第59話 鉱山訪問 -そろそろ魔法を使いたいですね-

 屋敷でのメイド騒動が終わった翌日となり、亮二は与えられた屋敷での生活に必要な物についてはメルタ達に一任し、夕方頃には戻る事を伝えてドリュグルの街から2時間離れた場所にある鉱山に向かっていた。受付には以前依頼を受けた時に対応してくれた男性はおらず別の男性が暇そうにしていた。


「おはようございます。前のおっちゃんは居ないの?」


「お!リョージか。お前さんのお陰で皆が忙しく採掘が出来るようになって、嬉しい悲鳴をあげているよ。前のおっちゃんって、ひょっとして鉱山長のことか?鉱山長なら今日は潜る日じゃないかな」


 受付の男性はそう答えると鉱山の入り口を指さした。


「俺も潜ってもいい?」


「ユーハン伯から『リョージに関しては可能な限りの便宜を図るように』って言われてると鉱山長が言ってたからな。この書類にサインをしてくれたら潜ってもいいらしいぜ」


 - さすが、ユーハン伯は分ってるな。ここ以外にも便宜を図られている所はあるんだろうな多分 -


 亮二は受付から書類を受け取るとサインをして坑道に入っていった。坑道は亮二がイメージしていたよりも綺麗に整備されており、広さや高さも十分に確保されていてゲームに出てくるダンジョンの様になっていた。実際に廃棄された鉱山に魔物が住み着いてダンジョン化している所もあり鉱山として栄えていた街が冒険者のための街に転身している事もあるのだった。


「よし、インタフェースを起動しながら進めば最短で鉱山長の所まで行けるな」


 亮二はインタフェースを起動して鉱山長を検索すると「下層3階」と表示されたのでマーキングを行うと、検索範囲を15mに設定して敵意のある魔物に襲われても大丈夫な状態にして進み始めるのだった。


 □◇□◇□◇


「お?リョージか?どうしたんだよこんな最下層までやって来て。途中で魔物に襲われなかったか?」


 最下層に到着した亮二は鉱山長がいる場所まで脇道をせずに真っ直ぐに彼の元に向かっていた。鉱山長は軽装でやって来た亮二に対して心配そうに問いかけたが予想外の回答が返ってきた。


「魔物ってやっぱり出るんだね。襲ってきたのを片っ端から倒していったけど大丈夫だよね?」


 亮二の「邪魔だから倒したよ」と言わんばかりの言い方に鉱山長は苦笑すると「さすがは“ドリュグルの英雄”だな」と呟くと、亮二が何故この場所に居るのか再度質問をするのだった。


「で、もう1回聞くが何でこんな最下層までやって来たんだよ?今日は坑道を伸ばす仕事が有るからお前の相手はしてられないぞ?」


「丁度良かった。
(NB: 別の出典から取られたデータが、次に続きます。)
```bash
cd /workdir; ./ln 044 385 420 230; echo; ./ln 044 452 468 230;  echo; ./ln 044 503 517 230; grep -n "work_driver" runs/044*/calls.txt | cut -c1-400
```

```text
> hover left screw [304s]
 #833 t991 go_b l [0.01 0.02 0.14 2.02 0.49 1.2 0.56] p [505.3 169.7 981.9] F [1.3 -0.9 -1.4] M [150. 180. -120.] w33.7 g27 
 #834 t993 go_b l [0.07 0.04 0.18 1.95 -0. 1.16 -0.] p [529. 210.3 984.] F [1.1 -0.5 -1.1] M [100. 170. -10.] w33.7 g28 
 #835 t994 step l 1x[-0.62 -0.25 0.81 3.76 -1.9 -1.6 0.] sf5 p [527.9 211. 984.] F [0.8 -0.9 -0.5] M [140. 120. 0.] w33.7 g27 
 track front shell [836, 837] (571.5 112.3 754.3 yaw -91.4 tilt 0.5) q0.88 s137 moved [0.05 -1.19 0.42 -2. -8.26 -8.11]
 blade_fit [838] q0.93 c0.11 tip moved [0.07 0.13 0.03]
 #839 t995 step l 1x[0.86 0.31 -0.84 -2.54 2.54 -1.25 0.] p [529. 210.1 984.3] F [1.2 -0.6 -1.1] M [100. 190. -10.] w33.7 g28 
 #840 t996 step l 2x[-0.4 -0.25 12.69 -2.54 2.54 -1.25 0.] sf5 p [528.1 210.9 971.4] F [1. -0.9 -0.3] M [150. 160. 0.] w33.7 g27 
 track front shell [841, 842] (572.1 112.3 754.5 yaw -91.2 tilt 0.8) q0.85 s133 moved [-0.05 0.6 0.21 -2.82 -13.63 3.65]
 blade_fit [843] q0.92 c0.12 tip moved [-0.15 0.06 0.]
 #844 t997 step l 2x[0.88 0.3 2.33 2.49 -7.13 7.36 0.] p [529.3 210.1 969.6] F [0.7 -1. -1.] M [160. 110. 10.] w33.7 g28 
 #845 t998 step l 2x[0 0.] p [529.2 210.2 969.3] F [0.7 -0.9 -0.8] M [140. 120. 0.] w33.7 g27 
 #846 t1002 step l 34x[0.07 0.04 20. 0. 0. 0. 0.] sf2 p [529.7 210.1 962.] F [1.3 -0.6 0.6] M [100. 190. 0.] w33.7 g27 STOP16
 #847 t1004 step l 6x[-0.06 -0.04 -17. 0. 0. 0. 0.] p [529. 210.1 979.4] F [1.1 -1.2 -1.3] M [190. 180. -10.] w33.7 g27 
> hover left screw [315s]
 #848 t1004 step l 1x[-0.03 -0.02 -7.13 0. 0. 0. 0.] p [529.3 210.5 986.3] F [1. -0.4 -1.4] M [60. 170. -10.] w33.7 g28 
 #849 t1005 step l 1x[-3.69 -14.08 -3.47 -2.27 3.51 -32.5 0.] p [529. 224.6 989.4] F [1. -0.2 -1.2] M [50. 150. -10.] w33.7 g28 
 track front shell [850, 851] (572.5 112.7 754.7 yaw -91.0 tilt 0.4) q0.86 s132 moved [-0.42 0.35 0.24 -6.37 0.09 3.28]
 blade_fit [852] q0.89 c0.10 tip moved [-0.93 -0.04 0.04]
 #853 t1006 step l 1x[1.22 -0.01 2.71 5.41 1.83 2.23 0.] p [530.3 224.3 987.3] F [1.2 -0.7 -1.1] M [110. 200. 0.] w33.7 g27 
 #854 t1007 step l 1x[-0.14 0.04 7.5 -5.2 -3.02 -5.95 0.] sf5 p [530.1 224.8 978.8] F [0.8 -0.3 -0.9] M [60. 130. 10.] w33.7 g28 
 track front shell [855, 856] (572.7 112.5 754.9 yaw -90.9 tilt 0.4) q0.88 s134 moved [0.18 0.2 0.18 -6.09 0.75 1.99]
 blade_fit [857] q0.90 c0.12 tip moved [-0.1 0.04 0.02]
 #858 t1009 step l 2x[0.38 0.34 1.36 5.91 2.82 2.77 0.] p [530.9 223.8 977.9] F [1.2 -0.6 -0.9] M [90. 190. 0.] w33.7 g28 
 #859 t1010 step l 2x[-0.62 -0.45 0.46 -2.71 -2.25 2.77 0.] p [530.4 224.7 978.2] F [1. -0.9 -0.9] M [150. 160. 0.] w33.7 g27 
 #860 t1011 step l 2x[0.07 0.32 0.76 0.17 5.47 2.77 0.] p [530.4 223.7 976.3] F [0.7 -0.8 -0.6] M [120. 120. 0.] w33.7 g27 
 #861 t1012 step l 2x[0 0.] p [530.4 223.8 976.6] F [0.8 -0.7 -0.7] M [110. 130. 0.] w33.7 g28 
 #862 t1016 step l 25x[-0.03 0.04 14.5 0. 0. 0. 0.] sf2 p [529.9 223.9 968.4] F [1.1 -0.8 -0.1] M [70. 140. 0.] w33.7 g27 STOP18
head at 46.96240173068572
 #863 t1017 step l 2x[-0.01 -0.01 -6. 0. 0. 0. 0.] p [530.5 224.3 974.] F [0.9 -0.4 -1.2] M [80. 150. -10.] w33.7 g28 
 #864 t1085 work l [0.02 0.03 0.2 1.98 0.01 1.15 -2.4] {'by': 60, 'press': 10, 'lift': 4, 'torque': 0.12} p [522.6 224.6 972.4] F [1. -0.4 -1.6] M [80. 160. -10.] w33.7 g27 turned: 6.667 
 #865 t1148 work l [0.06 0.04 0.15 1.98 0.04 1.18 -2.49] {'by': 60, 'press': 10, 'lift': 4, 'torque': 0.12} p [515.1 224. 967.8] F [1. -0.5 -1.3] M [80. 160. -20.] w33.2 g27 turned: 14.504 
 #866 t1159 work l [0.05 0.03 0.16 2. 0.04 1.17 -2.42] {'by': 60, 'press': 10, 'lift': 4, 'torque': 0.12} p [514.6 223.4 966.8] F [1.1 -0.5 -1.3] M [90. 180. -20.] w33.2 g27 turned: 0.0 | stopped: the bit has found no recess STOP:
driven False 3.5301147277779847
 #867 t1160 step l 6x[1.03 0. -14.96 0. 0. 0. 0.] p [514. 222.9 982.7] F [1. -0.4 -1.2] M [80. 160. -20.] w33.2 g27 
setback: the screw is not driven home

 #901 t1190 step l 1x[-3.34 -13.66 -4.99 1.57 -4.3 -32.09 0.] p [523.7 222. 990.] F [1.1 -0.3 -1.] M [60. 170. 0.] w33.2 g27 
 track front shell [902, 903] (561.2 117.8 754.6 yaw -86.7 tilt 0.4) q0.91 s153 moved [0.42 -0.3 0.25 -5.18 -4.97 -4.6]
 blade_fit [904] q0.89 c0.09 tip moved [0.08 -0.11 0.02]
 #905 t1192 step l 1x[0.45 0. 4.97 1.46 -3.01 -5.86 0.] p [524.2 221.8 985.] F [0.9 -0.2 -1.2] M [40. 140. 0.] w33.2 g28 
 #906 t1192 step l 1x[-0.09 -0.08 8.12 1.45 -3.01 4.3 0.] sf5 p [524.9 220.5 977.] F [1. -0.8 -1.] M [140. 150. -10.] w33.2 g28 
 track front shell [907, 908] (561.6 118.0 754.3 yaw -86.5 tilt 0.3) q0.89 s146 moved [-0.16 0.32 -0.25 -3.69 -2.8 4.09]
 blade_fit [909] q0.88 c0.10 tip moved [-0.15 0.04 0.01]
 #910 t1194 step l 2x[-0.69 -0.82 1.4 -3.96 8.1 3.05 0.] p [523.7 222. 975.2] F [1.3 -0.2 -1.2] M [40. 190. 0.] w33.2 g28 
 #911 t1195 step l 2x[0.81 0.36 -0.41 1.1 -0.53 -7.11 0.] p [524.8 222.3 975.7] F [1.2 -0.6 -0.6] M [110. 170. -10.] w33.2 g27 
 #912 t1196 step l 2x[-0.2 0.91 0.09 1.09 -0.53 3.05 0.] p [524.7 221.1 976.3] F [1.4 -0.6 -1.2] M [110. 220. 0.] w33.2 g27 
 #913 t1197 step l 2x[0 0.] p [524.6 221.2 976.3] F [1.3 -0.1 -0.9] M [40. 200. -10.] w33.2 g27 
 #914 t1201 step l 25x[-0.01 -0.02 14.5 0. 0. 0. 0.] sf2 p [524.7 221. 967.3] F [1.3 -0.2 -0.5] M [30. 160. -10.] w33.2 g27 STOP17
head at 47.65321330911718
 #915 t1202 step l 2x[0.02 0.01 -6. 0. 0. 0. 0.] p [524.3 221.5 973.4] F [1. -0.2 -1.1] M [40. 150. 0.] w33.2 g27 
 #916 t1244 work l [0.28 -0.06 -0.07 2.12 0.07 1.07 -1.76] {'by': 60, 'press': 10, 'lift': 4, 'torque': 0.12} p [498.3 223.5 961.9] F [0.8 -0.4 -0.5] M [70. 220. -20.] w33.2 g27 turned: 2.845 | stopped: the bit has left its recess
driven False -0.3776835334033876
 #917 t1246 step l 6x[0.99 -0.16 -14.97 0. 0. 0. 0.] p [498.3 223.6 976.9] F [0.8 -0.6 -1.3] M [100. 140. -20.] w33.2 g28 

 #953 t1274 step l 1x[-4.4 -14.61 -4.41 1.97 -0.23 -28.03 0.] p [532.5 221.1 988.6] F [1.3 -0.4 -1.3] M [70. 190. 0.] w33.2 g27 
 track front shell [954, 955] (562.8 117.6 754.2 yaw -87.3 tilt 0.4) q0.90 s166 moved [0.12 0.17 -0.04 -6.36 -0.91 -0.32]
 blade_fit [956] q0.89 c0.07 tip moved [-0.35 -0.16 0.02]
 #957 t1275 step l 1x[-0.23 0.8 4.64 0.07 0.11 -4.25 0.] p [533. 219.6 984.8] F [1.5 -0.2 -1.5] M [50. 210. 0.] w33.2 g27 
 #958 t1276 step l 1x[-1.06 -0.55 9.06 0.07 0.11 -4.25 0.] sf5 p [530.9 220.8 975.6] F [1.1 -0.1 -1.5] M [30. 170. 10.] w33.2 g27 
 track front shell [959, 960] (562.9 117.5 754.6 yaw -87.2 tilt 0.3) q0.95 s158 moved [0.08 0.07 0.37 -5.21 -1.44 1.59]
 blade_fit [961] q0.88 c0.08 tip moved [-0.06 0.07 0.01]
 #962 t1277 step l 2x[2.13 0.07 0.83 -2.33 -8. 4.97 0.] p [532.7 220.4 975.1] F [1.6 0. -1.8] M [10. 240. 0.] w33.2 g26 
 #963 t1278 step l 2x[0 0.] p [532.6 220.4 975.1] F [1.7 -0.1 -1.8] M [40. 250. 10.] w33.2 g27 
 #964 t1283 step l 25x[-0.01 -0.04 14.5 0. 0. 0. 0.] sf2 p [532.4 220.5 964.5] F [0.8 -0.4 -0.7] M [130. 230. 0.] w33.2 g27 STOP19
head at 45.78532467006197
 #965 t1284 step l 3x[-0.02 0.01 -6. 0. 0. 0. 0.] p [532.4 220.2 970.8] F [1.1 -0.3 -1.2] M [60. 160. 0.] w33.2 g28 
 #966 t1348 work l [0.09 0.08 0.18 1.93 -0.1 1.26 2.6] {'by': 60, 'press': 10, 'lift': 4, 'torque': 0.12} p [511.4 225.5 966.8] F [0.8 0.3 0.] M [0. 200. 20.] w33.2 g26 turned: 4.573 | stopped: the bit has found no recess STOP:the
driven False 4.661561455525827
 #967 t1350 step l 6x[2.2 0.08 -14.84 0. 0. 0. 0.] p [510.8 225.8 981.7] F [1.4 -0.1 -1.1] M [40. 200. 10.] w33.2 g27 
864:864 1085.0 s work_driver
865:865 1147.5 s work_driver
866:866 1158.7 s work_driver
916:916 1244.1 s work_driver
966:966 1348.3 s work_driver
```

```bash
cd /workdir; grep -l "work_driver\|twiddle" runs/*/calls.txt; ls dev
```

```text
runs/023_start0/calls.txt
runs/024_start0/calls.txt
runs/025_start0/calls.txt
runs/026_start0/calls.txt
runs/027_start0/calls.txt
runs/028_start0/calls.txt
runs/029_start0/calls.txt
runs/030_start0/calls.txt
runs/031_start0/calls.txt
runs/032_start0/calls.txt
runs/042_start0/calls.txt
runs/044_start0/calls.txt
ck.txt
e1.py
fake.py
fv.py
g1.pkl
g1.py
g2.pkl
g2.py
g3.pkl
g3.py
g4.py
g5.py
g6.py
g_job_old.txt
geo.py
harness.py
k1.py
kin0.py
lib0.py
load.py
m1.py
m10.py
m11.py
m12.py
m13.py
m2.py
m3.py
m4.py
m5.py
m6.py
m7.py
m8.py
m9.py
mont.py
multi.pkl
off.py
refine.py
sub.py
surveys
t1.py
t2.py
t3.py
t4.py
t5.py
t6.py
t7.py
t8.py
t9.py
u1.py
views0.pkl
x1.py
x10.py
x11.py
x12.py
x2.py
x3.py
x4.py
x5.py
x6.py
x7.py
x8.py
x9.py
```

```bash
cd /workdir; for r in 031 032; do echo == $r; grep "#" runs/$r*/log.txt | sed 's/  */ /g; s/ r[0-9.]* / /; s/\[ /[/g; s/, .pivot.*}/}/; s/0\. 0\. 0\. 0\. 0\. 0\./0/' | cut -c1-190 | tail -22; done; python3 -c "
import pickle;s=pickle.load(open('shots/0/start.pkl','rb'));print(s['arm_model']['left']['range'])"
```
ちょっと試したいことが有るから手伝わしてもらってもいいかな?」


 亮二はそう言うと鉱山長に自分が考えているプランを話し始めた。


「って事は、お前さんの【土】属性魔法を試すために手伝って欲しいってことか」


 亮二の話を聞いた鉱山長は渋い顔をしながら考え込んだ。確かに亮二は鉱山で発生していたドリュグルの街への運搬問題を解決してくれた。1年間は鉱夫とギルドの依頼で何とかピストン運搬をして、その間に運搬業者を探す予定だったのが亮二の活躍で一気に解消され半年は掘ることに専念できるようにはなっている。だが、それとこれとでは話が違う。個人的には面白そうな話なので乗りたいが、鉱山長としては安易に許可する事は出来なかった。


「恩のあるお前さんの頼みだし、ユーハン伯にも便宜を図れと言われているから受けたいがな、鉱山長としては…「じゃあ、30分だけ付き合ってよ。それでダメだと判断したら諦めるから」」


 亮二から懇願された鉱山長は「30分だけだぞ」と念を押して拡張予定の場所に亮二を連れて行くのだった。


◇□◇□◇□


「お前らちょっと休憩だ!今から30分ほど”ドリュグルの英雄”のリョージが試したいことが有るそうだから、そこを空けてやってくれ!」


 時間外の休憩の号令が鉱山長から入った鉱夫たち10名ほどが鉱山長と亮二の元に集まってきた。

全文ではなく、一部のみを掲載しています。